Carugi & McDysan Standards Track [Page 6] RFC 4031 Service Requirements for L3 PPVPNs April 2005

 Note that an intranet or extranet can exist across a single service
 provider network with one or more ASes, or across multiple service
 provider networks.
 L3 Virtual Private Network (L3VPN): An alternative definition of VPN
 refers to a specific set of sites that have been configured to allow
 communication as either an intranet or an extranet.  Note that a site
 is a member of at least one VPN and may be a member of many VPNs.

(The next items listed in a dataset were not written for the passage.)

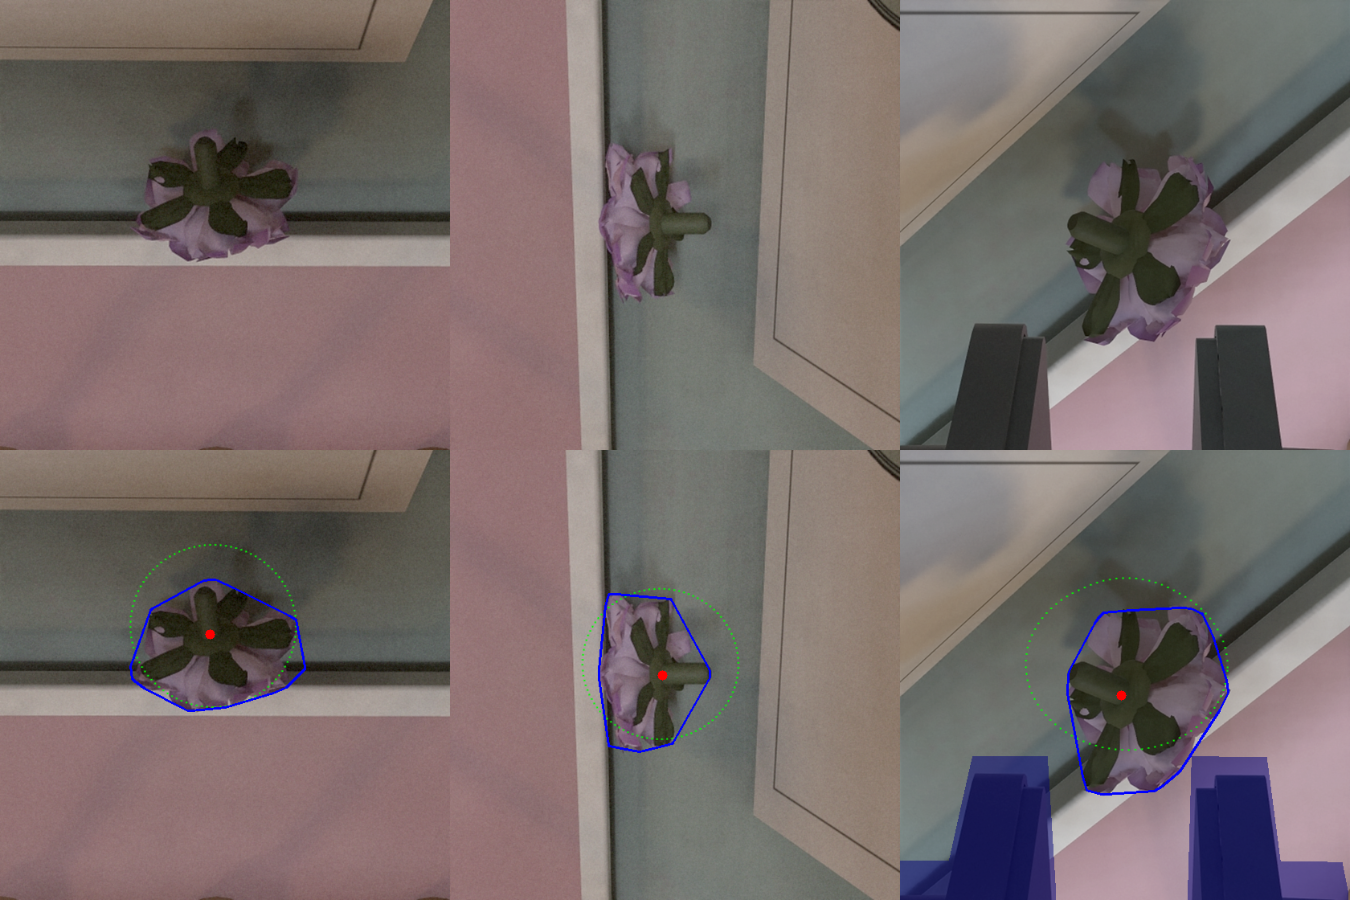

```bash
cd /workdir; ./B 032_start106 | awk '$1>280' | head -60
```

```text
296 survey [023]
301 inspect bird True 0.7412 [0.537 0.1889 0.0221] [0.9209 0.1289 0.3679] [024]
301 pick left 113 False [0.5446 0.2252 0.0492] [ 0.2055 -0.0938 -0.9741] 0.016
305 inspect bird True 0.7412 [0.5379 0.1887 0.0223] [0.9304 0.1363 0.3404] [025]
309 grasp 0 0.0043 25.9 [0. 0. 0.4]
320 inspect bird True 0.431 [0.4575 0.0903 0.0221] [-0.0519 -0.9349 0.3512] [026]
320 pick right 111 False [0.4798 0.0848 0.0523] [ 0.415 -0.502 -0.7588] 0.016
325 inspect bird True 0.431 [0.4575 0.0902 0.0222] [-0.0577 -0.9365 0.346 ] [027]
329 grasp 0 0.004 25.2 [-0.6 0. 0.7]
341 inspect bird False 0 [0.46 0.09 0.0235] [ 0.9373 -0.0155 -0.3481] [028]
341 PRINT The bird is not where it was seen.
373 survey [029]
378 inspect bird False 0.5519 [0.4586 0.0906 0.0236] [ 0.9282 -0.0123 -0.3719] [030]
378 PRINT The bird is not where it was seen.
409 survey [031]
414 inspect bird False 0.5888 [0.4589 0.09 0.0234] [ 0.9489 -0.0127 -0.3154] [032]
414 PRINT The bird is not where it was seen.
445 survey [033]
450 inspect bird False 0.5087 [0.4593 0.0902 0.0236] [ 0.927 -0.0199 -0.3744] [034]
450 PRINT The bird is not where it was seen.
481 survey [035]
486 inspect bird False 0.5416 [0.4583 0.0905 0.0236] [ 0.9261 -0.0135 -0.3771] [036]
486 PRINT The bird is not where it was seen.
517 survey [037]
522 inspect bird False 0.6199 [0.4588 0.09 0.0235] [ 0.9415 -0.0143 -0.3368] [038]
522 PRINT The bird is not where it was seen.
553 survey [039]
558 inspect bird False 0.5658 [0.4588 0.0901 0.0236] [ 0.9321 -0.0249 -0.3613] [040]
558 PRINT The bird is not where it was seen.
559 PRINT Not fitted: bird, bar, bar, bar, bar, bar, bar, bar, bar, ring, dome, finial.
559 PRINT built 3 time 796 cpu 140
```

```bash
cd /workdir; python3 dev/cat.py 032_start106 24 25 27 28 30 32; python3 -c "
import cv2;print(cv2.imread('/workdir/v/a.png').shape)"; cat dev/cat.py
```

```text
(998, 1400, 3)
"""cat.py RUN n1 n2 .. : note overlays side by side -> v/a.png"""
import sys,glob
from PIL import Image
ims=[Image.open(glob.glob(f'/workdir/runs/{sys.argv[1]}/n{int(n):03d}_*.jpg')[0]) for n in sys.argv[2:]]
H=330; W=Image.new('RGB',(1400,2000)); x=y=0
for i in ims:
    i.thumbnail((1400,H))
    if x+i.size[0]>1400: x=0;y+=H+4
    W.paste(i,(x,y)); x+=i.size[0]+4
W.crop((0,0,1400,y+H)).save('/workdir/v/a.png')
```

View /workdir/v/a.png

3.4. Networks of Customer and Provider Devices

 L3VPNs are composed of the following types of devices.
 Customer Edge (CE) device: A CE device faces the users at a customer
 site.  The CE has an access connection to a PE device.  It may be a
 router or a switch that allows users at a customer site to
 communicate over the access network with other sites in the VPN.  In
 a CE-based L3VPN, as intended in this document (provider-provisioned
 CE-based VPN), the service provider manages (at least partially) the
 CE device.
 Provider Edge (PE) device: A PE device faces the provider network on
 one side and attaches via an access connection over one or more
 access networks to one or more CE devices.  It participates in the
 Packet Switched Network (PSN) in performing routing and forwarding
 Note that the definitions of Customer Edge and Provider Edge do not
 necessarily describe the physical deployment of equipment on customer
 premises or a provider point of presence.
 Provider (P) device: A device within a provider network that
 interconnects PE (or other P) devices but does not have any direct
 attachment to CE devices.  The P router does not keep VPN state and
 is VPN unaware [PPVPN-TERM].
 Packet Switched Network (PSN): A (IP or MPLS [RFC3031]) network
 through which the tunnels supporting the VPN services are set up
 Service Provider (SP) network: An SP network is a set of
 interconnected PE and P devices administered by a single service
 provider in one or more ASes.

3.5. Access Networks, Tunnels, and Hierarchical Tunnels

 VPNs are built between CEs by using access networks, tunnels, and
 hierarchical tunnels across a PSN.

Carugi & McDysan Standards Track [Page 7] RFC 4031 Service Requirements for L3 PPVPNs April 2005

 Access connection: An access connection provides connectivity between
 a CE and a PE.  This includes dedicated physical circuits, virtual
 circuits (such as Frame Relay), ATM, Ethernet (V)LAN, or IP tunnels
 (e.g., IPsec, L2TP [RFC2661]).
 Access network: An access network provides access connections between
 CE and PE devices.  It may be a TDM network, an L2 network (e.g., FR,
 ATM, and Ethernet), or an IP network over which access is tunneled
 (e.g., by using L2TP).
 Tunnel: A tunnel between two entities is formed by encapsulating
 packets within another encapsulating header for the purposes of
 transmission between those two entities in support of a VPN
 application.  Examples of protocols commonly used for tunneling are
 GRE, IPsec, IP-in-IP tunnels, and MPLS.
 Hierarchical Tunnel: Encapsulating one tunnel within another forms a
 hierarchical tunnel.  The innermost tunnel protocol header defines a
 logical association between two entities (e.g., between CEs or PEs)
 [VPNTUNNEL].  Note that the tunneling protocols need not be the same
 at different levels in a hierarchical tunnel.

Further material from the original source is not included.